Disturbing and cruel, “When It Melts” is a challenging, demanding, and emotionally painful film about the tragic consequences of intense childhood trauma. Based on the novel “The Melting” by Lize Spit, director Veerle Baetens‘ feature debut is provocative, distressing, and extremely effective. It was my favorite film out of Sundance this year, but it’s certainly not one that is easy to watch.
Eva (Charlotte De Bruyne) is fragile and alone, struggling to get through her day-to-day life. When she sees a social media post announcing a memorial celebration for a childhood friend, she returns to the small village where she grew up. This brings up disturbing memories of abuse and torment for Eva as she wrestles with the darkest secrets of her past.

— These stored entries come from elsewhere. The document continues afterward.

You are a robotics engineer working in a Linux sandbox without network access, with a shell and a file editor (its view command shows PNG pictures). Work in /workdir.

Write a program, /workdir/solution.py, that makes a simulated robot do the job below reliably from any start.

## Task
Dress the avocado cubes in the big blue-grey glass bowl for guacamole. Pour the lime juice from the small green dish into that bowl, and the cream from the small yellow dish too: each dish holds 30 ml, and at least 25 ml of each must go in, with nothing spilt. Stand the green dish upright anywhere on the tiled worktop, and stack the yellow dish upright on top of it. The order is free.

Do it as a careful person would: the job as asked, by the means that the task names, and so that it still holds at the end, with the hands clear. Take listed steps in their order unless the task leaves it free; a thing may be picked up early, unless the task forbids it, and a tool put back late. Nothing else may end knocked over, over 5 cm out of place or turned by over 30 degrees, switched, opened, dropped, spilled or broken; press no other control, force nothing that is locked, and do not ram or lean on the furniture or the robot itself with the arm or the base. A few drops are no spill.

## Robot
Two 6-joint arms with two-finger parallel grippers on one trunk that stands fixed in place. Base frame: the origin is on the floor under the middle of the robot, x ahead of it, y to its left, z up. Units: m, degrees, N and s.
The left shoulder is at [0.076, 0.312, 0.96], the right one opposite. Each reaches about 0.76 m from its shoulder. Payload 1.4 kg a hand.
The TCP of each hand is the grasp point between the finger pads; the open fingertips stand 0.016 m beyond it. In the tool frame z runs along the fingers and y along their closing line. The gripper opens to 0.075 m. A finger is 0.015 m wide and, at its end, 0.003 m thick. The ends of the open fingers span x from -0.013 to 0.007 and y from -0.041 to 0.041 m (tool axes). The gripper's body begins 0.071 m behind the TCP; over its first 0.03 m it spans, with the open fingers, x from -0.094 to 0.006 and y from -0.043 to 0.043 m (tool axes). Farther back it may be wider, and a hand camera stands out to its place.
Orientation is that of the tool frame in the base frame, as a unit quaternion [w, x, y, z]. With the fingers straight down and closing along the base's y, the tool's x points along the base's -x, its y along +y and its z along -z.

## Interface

With an ice block in the back of her car, Eva tries to find the courage to not only confront the horrors of her childhood, but to finally stand up to the ones who victimized her all those years ago.
Baetens tells her story with powerful flashbacks, traveling back to a time of adolescent innocence when young Eva (Rosa Marchant) and her older friends Tim (Anthony Vyt) and Laurens (Matthijs Meertens) would spend their summers together. Going swimming and riding bikes was the order of the day until one year, Laurens and Tim decided to teach her how to play a riddle game. It seems harmless at first, until the targets of the game become local girls, and cruelly humiliating them becomes the objective. With hormones in control and a desire to be accepted, Eva agrees to play along.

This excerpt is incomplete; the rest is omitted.